Durch die Erscheinung hindurch erfährt man die Bedeutung, wenn die Erscheinung, wenn die Zeichen durchsichtig werden. Transparenz ist das Wesen der Logoswelt: Sie ist sagend, bedeutend, sinnvoll. In dieser Welt ist nur Sinnvolles - auch das Sinnlose wird als solches nur im Hinblick auf den Sinn identifiziert und erkannt. Man muss dazu wissen, was Sinn ist.
Das Verhältnis von Sinn und Zeichen ist - abgesehen von den menschengemachten Sinn-Zeichen-Paaren - nie eindeutig, weil der Sinn im Gegebenwerden der Sprachen auf einer höheren, sinnreicheren Ebene urständet: Der reiche Sinn zerfällt auf der Alltagsebene in verschiedene Bedeutungen - in Kleingeld.

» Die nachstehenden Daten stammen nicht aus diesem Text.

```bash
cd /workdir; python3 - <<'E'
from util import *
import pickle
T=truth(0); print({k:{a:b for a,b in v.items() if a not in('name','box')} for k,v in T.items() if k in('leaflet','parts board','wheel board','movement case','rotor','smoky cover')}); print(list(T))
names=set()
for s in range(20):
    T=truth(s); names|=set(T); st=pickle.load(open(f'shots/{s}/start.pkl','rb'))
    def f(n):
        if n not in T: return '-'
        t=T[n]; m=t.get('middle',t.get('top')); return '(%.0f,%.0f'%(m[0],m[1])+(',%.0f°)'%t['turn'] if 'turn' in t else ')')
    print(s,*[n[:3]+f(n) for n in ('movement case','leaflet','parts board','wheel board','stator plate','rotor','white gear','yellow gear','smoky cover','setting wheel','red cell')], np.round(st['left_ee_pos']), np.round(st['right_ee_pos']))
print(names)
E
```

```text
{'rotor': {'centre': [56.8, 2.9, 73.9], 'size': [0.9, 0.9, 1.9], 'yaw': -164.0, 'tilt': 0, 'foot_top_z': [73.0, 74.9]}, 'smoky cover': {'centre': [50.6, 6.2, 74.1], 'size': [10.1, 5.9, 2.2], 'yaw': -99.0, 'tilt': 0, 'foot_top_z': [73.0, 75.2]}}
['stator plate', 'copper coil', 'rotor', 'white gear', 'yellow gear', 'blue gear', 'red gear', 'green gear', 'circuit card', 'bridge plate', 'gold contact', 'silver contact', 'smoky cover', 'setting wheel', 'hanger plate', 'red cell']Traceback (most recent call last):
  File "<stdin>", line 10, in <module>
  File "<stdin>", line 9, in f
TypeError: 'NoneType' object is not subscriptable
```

Aber die Vieldeutigkeit gibt Raum für Freiheit, Spiel, neue Sinnschöpfung.
Die Sprachen - nicht nur die verbalen - trennen und verbinden: trennen durch die Wörter, verbinden durch die Grammatik, die Fügungen. Wer spricht, fällt heraus aus der Identität mit dem Weltganzen und strebt zugleich in diese zurück. Über Identität und Getrenntheit schwebt, sie vereinend, das Wesen der Logoswelt: Lesbarkeit oder Transparenz.
Jeder Text, auch dieser, setzt ein Verstehen und einen Verstehenden voraus: ein Ich-Wesen, fähig, zwischen Wahrheit und Irrtum zu unterscheiden. Nur ein Ich kann sich im Freiraum der Sprache bewegen, neuen Sinn schaffen, Sinn und neuen Sinn verstehen.
Dass in den physikalischen Theorien über Welt und Weltentstehung, aber auch in den Theorien über das Menschenwesen, in der Linguistik und Psycholinguistik der Begriff des Ich samt dem Begriff des Verstehens fehlt, zeigt, wie weit wir von Selbstverstehen und Weltverstehen entfernt sind. Das Ich wird zurückgeführt auf etwas, was - ohne Zweifel - erst von diesem Ich selbst erkannt wird; es wird daraus abgeleitet als Ergebnis einer natürlichen Entwicklung nach Ursache und Wirkung. Bei all dieser Selbst-Vergessenheit vermag es in einer rein kausalen Welt Verantwortung oder Moralität zwar noch zu empfinden, aber nicht mehr zu begründen.
Der Sich-Vergessende ist das Gegenbild des wahren Zeugen, der in der Durchsichtigkeit Zeugenschaft leistet.